La culture de la cerise, connue localement sous le nom de “Hab Al-Mlouk”, est principalement concentrée dans la ville de Makthar, dans le gouvernorat de Siliana. Selon Hammadi Boubakri, membre du conseil central de l’Union tunisienne de l’agriculture et de la pêche (UTAP) pour la région, le prix au kilo chez le producteur varie entre 15 et 20 dinars, tandis que le consommateur peut payer jusqu’à 60 dinars le kilo.

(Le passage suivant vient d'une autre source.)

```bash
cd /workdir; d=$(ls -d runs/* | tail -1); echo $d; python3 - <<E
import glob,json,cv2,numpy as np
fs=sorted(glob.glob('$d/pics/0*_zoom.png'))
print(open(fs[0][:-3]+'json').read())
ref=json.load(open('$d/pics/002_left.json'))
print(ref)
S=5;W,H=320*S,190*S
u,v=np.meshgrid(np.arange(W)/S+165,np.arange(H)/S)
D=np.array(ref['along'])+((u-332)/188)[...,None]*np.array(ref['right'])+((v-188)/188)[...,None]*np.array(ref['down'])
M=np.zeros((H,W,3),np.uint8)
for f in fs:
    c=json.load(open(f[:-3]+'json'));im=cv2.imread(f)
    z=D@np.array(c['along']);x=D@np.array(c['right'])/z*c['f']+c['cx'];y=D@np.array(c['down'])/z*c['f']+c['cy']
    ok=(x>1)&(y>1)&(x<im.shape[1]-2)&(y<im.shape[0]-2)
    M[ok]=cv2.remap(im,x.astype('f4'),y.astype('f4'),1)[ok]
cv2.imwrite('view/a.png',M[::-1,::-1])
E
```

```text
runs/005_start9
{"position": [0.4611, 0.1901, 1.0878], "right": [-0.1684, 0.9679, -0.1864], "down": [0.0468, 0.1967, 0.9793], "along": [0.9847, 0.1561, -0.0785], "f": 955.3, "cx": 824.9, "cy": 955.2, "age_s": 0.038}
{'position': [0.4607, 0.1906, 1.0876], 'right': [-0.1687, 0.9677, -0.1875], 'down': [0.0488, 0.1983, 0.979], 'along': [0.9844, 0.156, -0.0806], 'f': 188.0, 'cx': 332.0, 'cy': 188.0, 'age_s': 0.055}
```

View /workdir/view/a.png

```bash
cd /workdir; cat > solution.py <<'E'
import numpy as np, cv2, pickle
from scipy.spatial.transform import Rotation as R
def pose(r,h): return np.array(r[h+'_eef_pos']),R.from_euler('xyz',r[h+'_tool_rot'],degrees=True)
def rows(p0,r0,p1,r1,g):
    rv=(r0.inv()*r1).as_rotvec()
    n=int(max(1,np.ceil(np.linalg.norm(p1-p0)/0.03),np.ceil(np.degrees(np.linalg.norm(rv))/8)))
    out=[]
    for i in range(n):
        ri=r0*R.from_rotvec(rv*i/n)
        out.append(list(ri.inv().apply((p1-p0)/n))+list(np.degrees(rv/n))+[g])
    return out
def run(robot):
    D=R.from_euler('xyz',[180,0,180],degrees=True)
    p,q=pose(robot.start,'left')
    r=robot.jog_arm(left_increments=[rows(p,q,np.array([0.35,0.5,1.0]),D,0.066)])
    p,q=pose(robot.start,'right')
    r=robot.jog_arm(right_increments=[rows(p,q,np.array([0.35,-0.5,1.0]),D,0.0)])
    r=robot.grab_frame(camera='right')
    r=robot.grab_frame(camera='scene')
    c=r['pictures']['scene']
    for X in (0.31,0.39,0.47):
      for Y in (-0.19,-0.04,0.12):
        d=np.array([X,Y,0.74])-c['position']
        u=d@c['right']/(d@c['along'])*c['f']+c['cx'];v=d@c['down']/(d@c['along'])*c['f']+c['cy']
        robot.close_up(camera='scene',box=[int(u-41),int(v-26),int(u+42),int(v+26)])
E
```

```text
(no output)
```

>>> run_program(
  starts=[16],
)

Lors de son passage ce jeudi 2 avril 2026 sur les ondes de Jawhara Fm, Hammadi Boubakri a souligné l’importance de la situation climatique actuelle, marquée par un retour favorable après plusieurs saisons difficiles. Il prévoit que ces conditions auront des effets très positifs sur toutes les cultures, anticipant notamment une récolte record pour les cerises et les autres fruits de la région.
Le responsable a en outre mentionné une hausse significative du volume du barrage de Sidi Salem, estimé à 300 millions de mètres cubes, et a appelé à la mobilisation de tous les acteurs agricoles pour garantir la production locale et renforcer l’autosuffisance alimentaire, dans un contexte marqué par les évolutions sécuritaires internationales. Il a insisté sur la nécessité de mettre les eaux des barrages à disposition des agriculteurs pour les cultures estivales, afin d’assurer la continuité de la production et la stabilité des prix sur le marché.
Ces déclarations mettent en lumière à la fois la dynamique des prix de la cerise sur le marché tunisien et l’importance des conditions climatiques et de la gestion des ressources en eau pour assurer la sécurité alimentaire du pays. Les bonnes conditions actuelles pourraient permettre à la Tunisie de maximiser ses récoltes et répondre à la demande intérieure, tout en préparant le secteur à mieux gérer les aléas climatiques et les fluctuations du marché.